It isn’t the New Year yet and this is not a personal journal to dwaddle on about insignificant day to day motions.
Spellcheck says that I just created a new word called dwaddle. I like the word and it seems to convey the monotonous and boring read that would be someones day to day. Detail by detail.
Like the fact that I just reached back and cracked my back. It was very satisfying. So lets stop dwaddling here. Lest we become dwaddlers.
Lately I have been spending a lot of time looking at my tattoo on my forearm, the one that reads “By Grace Through Faith” in script. I often think about getting a second tattoo to further my commitment to my beliefs and statements but I worry that a new tattoo will take away from the importance and significance that is my first and currently only tattoo.

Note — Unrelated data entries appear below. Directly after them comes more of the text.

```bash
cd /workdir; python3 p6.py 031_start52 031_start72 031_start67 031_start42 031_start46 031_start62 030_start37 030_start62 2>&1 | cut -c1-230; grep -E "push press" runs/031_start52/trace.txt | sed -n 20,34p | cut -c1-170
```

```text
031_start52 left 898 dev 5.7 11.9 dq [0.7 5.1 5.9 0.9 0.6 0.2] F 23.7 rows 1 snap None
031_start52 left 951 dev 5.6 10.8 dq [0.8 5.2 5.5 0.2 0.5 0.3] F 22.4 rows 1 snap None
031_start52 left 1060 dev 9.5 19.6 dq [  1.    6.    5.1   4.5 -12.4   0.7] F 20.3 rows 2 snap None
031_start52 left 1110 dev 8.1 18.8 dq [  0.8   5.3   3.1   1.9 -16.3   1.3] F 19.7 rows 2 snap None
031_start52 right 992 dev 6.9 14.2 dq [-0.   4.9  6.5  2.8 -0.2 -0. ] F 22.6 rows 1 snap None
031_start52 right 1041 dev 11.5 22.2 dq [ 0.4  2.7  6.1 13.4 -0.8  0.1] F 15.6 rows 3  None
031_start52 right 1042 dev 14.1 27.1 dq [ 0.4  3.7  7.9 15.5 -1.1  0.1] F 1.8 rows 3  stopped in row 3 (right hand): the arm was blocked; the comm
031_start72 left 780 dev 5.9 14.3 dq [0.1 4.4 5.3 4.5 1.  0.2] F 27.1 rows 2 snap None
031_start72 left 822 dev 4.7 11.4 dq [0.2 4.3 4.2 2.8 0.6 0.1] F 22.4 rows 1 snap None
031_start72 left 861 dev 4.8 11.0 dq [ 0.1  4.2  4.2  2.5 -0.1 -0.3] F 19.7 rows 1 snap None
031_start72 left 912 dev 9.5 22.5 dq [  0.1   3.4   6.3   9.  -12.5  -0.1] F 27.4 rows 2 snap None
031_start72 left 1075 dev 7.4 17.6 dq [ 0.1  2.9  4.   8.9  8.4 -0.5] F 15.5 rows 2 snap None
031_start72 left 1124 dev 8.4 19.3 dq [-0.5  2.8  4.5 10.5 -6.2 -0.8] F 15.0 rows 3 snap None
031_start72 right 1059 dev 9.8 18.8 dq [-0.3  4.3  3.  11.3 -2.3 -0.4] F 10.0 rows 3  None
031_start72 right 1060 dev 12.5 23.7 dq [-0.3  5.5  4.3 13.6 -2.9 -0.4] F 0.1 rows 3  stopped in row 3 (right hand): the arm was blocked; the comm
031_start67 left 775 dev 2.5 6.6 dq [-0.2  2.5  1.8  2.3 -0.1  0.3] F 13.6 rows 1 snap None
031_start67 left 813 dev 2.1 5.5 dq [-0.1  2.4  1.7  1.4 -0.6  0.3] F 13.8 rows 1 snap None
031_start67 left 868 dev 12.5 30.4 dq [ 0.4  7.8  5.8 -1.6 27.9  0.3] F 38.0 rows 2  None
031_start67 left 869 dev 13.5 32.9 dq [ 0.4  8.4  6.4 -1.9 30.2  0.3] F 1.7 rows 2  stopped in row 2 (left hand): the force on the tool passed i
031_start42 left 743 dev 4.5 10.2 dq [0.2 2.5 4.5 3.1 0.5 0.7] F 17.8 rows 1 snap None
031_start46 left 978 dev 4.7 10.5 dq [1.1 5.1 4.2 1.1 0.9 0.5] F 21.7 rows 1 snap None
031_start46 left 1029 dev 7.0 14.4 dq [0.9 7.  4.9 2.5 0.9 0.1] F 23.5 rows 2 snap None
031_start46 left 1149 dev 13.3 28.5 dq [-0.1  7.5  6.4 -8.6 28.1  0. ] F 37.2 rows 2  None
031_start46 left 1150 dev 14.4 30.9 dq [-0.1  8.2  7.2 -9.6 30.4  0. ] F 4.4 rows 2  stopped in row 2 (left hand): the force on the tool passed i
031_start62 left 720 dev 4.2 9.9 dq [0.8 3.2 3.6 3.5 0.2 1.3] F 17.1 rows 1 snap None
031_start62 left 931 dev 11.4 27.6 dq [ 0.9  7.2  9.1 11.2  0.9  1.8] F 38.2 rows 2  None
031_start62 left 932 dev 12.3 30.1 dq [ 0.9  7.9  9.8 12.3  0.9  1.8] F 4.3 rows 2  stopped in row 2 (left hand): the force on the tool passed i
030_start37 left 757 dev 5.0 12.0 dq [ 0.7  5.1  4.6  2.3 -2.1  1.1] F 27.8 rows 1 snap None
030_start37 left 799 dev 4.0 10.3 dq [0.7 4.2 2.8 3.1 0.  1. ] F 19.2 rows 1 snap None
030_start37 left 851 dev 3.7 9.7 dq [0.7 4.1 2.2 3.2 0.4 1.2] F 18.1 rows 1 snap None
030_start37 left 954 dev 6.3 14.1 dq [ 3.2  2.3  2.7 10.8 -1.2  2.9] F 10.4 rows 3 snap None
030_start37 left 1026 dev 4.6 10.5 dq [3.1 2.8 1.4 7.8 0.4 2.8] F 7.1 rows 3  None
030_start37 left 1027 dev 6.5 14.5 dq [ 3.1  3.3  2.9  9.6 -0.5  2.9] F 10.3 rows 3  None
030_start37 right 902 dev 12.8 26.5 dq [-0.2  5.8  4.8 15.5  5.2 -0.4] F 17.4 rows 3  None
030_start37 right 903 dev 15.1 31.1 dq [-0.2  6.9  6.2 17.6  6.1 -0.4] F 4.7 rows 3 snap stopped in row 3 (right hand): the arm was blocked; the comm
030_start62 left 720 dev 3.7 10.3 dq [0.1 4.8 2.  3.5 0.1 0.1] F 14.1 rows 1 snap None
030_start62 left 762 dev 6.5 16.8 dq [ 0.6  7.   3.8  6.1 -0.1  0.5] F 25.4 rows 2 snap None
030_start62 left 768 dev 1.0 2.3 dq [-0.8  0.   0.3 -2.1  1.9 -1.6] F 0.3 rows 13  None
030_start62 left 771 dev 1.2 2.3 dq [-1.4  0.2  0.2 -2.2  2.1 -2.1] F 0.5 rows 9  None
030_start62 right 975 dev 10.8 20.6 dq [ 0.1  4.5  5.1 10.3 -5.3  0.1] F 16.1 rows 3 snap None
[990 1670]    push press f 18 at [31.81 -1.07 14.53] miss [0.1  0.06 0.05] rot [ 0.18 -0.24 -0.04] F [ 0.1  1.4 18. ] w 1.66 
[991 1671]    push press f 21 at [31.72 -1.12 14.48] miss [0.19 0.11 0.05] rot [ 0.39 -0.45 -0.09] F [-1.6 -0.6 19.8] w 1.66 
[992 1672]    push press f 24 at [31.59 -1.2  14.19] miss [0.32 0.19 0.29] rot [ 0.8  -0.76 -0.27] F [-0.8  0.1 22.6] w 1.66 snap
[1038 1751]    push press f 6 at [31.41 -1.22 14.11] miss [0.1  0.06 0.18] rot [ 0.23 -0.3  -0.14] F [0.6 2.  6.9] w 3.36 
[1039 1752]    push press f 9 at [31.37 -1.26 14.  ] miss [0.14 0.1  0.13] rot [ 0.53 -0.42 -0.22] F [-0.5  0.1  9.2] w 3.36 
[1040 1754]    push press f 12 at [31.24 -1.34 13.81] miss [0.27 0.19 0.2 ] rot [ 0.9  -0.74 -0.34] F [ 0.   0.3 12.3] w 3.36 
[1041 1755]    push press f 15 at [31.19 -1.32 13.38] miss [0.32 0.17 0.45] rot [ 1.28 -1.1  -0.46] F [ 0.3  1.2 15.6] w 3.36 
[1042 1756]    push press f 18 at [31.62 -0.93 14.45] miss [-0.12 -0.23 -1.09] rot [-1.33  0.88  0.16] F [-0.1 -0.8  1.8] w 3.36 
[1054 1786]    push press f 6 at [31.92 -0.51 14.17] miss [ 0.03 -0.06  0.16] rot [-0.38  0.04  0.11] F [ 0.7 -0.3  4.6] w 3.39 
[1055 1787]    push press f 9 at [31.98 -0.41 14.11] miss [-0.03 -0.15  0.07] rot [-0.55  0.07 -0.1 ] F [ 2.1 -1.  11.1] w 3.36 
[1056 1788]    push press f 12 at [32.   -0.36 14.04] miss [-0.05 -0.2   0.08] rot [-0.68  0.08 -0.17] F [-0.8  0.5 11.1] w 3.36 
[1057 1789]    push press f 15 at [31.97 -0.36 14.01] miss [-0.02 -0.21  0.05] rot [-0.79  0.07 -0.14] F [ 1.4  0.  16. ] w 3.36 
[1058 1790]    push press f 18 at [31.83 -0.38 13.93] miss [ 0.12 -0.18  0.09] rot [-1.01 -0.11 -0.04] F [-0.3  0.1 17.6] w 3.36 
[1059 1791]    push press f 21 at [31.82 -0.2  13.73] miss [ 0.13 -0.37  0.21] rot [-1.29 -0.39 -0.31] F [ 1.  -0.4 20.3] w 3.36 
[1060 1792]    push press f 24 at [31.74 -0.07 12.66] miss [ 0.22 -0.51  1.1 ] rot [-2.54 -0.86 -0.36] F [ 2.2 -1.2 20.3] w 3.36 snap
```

Man oh man does that tattoo mean a lot to me. I don’t always honor my commitment and purpose of placing this ink upon my skin but that doesn’t make it fade away. This ink is here for life. Only i can see its little imperfections but it is there with me always and forever. The question remains though, would a second tattoo devalue what i already have.
Before you get upset about me dwaddling. I wasn’t. Always keep your eyes open for metaphors and analogies with this writer. They come from everything. I once compared myself to dirty laundry and explained Christ as my spin cycle. That flips my World round and round until I am clean. I still kind of like that image though. Well I digress. Back to tattoos.
I know that when I do get another tattoo. It will be unique and different. It will hold its own importance. It will not overshadow my first tattoo. They will be equals. Separate but equal. I am normally against segregation but not this time.
I can’t say with my full heart that this tattoo conundrum carries over to relationships in life. We would all love to know our friends and loved ones as well as I know my ink. The truth is, you can have the closest friend for any number of years and one day see a brand new scar across their chest that you never could have imagined existed.
The new tattoo. Now that represents change. Change in so many capacities. A newness in a sense. A newness that a tattoo would deal with without a problem. A newness that a relationship will handle in an unpredictable manner.
It may quite possibly overshadow that original tattoo and surely will change its value, its meaning, its purpose. It is hard. Life can’t always be predicted. It is stagnant sometimes with inevitability. It is unstable, as are people, even those we love.
I don’t’ know where this post is going. I am just preparing. I urge you all to never fear change and preparation for that change. Always bring your best to this challenge that is life. Don’t let the importance of that first tattoo disguise the potential of a second and new tattoo. Be prepared friends.